1) If you want one main question explored, additional questions "around" that question can be good. E.G. Is the press "easy" on Dems? where is the NYT front page story about the facts in Kerry's Christmas in Cambodia '86 Senate Testimony? Did Kerry release his records by signing Form 180, or is he hiding something? Is the press looking for what he's hiding? -- these series of questions are, perhaps, a weaker version of the first one, is the press easy on Dems?
2) Too often the series of questions is rhetorical -- where you assume the audience knows the answer and you want to make a statement, but by asking it in a question format you deny that you're "stating" it: Jordan's question -- Is the US targeting journalists? or statement -- the US is targeting journalists.
3) If the questions are too far away from each other, even if in the same "area", cogent answers become too difficult/ complex/ interrelated.

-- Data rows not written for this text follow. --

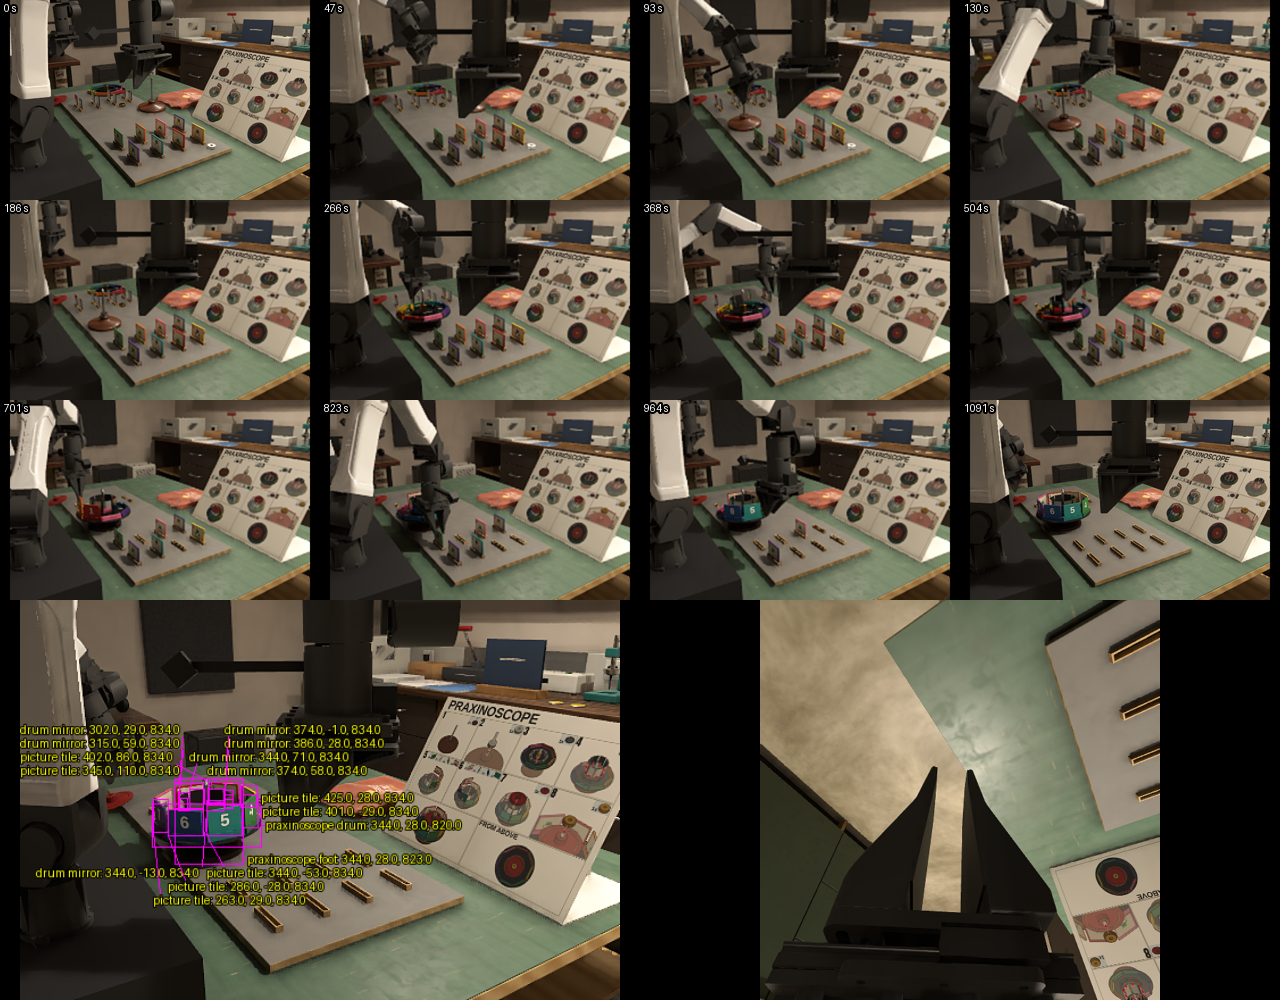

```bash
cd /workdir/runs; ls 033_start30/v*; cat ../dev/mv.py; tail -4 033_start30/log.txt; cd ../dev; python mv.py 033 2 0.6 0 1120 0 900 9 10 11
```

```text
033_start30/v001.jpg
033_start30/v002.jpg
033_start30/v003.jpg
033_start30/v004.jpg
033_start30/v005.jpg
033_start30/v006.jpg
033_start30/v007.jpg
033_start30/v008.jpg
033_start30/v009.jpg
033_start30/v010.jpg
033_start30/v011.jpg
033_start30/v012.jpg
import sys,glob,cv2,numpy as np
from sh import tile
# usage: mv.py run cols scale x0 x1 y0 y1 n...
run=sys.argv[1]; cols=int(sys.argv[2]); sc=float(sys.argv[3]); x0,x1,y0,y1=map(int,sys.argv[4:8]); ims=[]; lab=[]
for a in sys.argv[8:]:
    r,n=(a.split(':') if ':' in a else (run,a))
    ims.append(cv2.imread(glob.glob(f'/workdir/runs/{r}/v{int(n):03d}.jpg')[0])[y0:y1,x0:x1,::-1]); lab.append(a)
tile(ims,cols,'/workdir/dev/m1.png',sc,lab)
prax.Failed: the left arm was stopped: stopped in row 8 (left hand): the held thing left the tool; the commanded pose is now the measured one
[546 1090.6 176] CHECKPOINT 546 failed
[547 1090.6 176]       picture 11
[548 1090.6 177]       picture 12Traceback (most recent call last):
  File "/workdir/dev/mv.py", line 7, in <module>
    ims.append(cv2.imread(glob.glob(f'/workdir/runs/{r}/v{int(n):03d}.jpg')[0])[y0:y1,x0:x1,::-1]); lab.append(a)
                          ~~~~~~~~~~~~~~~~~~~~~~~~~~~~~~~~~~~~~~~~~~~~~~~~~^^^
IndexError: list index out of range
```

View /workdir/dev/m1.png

I think your questions are some of (1) and (3).
One of the victories of "liberal" thinking is an aversion to accepting a double standard. Unfortunately, it's clear to many Bush voters that the MSM/ Leftist press is nearly hopelessly full of double standards in its reporting, including its questions and its omissions, and in who it chooses to publicize. Luskin vs. Krugman (on Soc. Sec. etc) -- Luskin is lot more believable, but Krugman has the NYT megaphone.
Every policy has good points and bad points. Any news story that fails to address the good points AND the bad points, of both the Rep AND the Dem proposed policy, is failing to be complete. Most stories can not be complete -- but when only the bad or potentially bad points of the Rep policy, and only the good or potentially good points of Dem policy are written, after some 4, or 8, or 24 articles -- the double standards get too annoying to be worth reading Krugman.
The press I want is one that more clearly and honestly writes good and bad points of any proposed policy, and its main alternative.
The WH press should therefore know the "official" positions of the Soc. Security admin, and actuary issues, and the facts about how blacks get a worse deal, and women get a better deal, merely because of life differences.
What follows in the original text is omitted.